A much more direct option appears to be open to Killeen,
since he suggests that processes of incentive coupling may
occur on any dimension of “the organism’s psychological
space” (9.3.1). If representations of geographical space
are major component’s of most species’ psychological space
(Gallistel, 1990), then the coupling of incentives to
locations, rather than only to the responses currently
required to reach them, would seem to be an important area
of a general theory of animal learning. An enormous amount
of experimental evidence, for instance from the radial maze
(Olton, 1979) and memory for hoarded food (Shettleworth &
Krebs, 1982) is available for the testing of principles in
this area, and yet Killeen’s discussion of foraging (9.3.4)
refers only to memory indexed by responses. Good evidence
is presented that response indexing occurs under operant
schedules of reinforcement, whose contingencies require it,
but other circumstances (including many examples of
Pavlovian conditioning and operant discrimination learning)
may induce coupling of incentives to “the stimulus as coded”
or “the location as coded”.
A second area of difficulty for Hullian theory was the
rapidity of behaviour change after reinforcement
manipulations (latent learning and reward-devaluation), and
this resulted in the separation of habit formation from
incentive learning. Killeen appears to have brought them
back together again, which may be constructive, but how in
this case can one account for evidence which distinguishes
between stimulus-response associations, and response-
reinforcer associations? Can the treatment of motivation
by means of the activation function (which bears an informal
resemblance to “Incentive Motivation”: Hull, 1952) account
for recent evidence on reward devaluation effects? (E.g.
Dickinson, 1985; Rescorla, 1990).
The focus of the target article is on schedule effects in
conventional operant conditioning, and it particularly
provides an alternative to theories which propose direct
effects of reinforcement on IRT’s. An acknowledged area of
vagueness is in the structuring of “response-units” (section
5.4; last para) which have to be inferred in some cases, but
are especially obvious where there is sensitivity to
response number, either in FR schedules, or in explicit
“counting” schedules (Mechner, 1958; Davis & Pérusse, 1988).
In these cases it is arguable that “number” or “run-length”

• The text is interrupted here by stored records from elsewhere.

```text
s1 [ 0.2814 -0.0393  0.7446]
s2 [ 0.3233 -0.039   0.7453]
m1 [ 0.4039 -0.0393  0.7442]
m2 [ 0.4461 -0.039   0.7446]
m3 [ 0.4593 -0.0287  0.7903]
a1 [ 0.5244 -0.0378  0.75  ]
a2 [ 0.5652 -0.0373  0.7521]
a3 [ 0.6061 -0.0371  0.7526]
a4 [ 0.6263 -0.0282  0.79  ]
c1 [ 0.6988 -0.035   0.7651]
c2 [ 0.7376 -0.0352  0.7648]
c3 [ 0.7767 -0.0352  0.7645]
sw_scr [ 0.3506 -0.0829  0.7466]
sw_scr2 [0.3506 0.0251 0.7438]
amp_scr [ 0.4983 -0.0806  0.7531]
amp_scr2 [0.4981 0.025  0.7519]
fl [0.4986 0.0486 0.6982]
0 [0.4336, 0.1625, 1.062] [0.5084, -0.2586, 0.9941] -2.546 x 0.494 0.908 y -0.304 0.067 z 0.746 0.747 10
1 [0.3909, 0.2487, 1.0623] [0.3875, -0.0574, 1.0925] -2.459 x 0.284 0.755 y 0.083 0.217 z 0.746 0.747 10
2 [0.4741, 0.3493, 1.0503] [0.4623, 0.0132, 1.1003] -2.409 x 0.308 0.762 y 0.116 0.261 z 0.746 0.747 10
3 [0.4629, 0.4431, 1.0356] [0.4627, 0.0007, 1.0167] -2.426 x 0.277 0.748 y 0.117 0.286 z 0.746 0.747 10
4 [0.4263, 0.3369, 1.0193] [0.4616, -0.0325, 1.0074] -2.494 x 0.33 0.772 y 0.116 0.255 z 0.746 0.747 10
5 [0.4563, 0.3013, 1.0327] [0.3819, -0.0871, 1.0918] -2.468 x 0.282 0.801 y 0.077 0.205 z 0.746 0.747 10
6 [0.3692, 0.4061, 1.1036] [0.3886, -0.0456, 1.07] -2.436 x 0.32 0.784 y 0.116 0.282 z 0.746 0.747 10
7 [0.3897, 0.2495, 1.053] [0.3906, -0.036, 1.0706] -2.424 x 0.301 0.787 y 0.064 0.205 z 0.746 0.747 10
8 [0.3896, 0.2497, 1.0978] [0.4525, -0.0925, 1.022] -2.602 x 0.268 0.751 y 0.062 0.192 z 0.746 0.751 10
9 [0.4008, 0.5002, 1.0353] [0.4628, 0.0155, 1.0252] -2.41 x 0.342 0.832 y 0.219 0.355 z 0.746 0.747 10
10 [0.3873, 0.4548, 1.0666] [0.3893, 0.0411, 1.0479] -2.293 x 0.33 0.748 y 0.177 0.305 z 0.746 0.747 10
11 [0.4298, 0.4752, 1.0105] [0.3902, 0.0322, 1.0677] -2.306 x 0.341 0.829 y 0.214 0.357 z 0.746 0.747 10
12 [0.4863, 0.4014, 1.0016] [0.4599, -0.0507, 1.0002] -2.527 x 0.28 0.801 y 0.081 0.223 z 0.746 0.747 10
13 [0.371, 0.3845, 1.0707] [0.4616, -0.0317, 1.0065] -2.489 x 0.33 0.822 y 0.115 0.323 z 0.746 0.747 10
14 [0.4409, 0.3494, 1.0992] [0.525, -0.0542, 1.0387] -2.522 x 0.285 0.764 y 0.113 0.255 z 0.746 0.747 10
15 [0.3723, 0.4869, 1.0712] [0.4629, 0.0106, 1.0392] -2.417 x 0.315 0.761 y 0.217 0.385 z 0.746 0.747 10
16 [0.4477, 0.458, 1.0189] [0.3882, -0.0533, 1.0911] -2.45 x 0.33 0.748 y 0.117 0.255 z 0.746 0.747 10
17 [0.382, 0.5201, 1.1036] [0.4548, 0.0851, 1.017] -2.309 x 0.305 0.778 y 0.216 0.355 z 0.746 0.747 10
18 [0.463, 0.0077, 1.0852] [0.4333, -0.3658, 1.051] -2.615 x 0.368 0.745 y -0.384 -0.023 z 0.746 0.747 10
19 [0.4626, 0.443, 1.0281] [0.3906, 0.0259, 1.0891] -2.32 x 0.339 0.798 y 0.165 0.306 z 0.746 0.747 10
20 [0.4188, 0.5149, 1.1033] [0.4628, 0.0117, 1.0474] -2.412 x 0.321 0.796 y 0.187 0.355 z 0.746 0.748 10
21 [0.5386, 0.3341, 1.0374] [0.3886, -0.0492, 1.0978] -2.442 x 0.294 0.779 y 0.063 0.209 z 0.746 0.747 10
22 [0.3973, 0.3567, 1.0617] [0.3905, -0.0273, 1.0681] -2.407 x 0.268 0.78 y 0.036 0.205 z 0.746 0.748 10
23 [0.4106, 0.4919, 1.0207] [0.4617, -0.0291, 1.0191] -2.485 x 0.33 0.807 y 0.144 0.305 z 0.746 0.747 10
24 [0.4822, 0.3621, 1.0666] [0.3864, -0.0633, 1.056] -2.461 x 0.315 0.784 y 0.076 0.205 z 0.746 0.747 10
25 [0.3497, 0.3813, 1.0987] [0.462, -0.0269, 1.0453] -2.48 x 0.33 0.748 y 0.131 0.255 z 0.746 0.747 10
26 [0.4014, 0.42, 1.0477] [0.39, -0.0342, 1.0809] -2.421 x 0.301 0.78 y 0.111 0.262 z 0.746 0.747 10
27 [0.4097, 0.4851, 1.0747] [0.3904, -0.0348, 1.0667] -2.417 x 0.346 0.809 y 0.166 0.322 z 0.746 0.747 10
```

is directly reinforced. Limitations on generality within
the domain of repeated operant responses occur in so far as
there is no treatment of negative reinforcement, but one
would expect that straightforward modifications to the
mathematics (or even redefining what constitutes a positive
incentive) would allow an interesting extension of the
present principles. The issue of “IRT reinforcement” in
free-operant avoidance learning was raised by Sidman (1954),
but later studies (Sidman, 1962; Herrnstein, 1970) suggest
that explanations which do not require reinforcement of
specific IRT’s should be preferred. However, there are
likely to be difficulties in identifying the terminal
response and the point of reinforcement: “contiguity” in
free operant avoidance, especially in probabalistic versions
(Herrnstein & Hineline, 1966) is by definition less visible
than in schedules of positive reinforcement.
An apparent gap in the theory, which applies to punishment
of operant responses (Boe & Church, 1967) but also to
aspects of extinction, is that there is no separate
mechanism of response inhibition. In some cases the
weighted moving average might be expected to suffice, but
there is compelling evidence from many areas of animal
learning, including behavioural contrast effects in multiple
schedules, that a theory which includes only excitation and
its absence is only half a theory.
Clearly the target article is intended to be narrow but thorough, rather than all-embracing. But part of its appeal is its potential generality, and this can only be realized by testing the theory against a wider range of phenomena than has so far been attempted.